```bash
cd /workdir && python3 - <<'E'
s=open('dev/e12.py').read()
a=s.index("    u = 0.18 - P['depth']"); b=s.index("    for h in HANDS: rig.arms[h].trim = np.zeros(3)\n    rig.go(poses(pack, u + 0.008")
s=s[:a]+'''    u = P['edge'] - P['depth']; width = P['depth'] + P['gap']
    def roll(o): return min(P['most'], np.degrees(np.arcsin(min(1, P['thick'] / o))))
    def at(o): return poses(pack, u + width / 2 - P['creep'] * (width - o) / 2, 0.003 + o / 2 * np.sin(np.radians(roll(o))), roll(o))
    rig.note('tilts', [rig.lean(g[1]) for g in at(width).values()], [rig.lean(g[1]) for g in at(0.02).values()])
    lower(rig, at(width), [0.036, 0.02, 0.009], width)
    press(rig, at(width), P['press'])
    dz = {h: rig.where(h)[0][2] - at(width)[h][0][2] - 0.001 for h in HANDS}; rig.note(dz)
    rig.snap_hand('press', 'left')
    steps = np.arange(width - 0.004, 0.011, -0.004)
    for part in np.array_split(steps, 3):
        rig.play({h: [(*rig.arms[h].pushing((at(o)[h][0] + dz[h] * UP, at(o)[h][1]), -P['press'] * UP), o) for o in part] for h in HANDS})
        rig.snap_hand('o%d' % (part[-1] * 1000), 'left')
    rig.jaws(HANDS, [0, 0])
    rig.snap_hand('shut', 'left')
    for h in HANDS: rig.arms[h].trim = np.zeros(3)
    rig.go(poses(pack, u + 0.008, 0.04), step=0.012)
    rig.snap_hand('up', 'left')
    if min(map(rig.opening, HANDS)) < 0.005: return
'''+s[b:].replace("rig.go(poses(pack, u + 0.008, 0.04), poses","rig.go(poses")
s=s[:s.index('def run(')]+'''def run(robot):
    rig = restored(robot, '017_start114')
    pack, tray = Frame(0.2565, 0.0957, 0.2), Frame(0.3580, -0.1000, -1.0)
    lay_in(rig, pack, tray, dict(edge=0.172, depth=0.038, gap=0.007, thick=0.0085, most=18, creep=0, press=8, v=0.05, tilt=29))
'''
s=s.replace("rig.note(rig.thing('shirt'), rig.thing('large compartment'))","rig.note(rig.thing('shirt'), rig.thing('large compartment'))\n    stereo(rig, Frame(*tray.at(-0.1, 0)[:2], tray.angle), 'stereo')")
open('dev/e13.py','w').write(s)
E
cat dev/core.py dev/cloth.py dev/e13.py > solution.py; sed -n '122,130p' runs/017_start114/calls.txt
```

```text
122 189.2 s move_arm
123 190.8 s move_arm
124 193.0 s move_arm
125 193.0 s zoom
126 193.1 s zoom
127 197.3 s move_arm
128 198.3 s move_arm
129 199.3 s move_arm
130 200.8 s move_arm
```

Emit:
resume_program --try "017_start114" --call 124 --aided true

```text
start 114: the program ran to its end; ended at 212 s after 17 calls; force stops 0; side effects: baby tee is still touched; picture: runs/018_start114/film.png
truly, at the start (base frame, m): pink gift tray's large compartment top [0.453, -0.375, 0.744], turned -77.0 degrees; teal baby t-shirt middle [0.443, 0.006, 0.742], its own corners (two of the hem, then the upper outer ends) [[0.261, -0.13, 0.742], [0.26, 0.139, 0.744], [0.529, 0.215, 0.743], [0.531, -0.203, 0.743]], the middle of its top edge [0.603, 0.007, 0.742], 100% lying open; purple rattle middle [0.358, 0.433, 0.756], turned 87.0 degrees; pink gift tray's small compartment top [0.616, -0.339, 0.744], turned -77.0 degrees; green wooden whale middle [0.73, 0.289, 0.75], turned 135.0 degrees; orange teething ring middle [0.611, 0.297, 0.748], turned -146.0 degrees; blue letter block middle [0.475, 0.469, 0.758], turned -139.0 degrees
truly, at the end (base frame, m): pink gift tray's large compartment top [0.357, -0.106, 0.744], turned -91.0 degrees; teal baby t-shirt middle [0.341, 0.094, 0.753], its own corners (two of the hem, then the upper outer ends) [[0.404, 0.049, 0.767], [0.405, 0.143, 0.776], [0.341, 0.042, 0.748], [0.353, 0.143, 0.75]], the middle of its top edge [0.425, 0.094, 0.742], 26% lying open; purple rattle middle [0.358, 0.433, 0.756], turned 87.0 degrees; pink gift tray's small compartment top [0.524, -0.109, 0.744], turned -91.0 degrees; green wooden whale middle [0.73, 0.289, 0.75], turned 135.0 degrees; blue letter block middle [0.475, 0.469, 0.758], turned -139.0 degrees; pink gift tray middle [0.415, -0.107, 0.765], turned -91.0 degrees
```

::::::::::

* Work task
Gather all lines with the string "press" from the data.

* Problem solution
    press(rig, at(width), P['press'])
    rig.snap_hand('press', 'left')
        rig.play({h: [(*rig.arms[h].pushing((at(o)[h][0] + dz[h] * UP, at(o)[h][1]), -P['press'] * UP), o) for o in part] for h in HANDS})
    lay_in(rig, pack, tray, dict(edge=0.172, depth=0.038, gap=0.007, thick=0.0085, most=18, creep=0, press=8, v=0.05, tilt=29))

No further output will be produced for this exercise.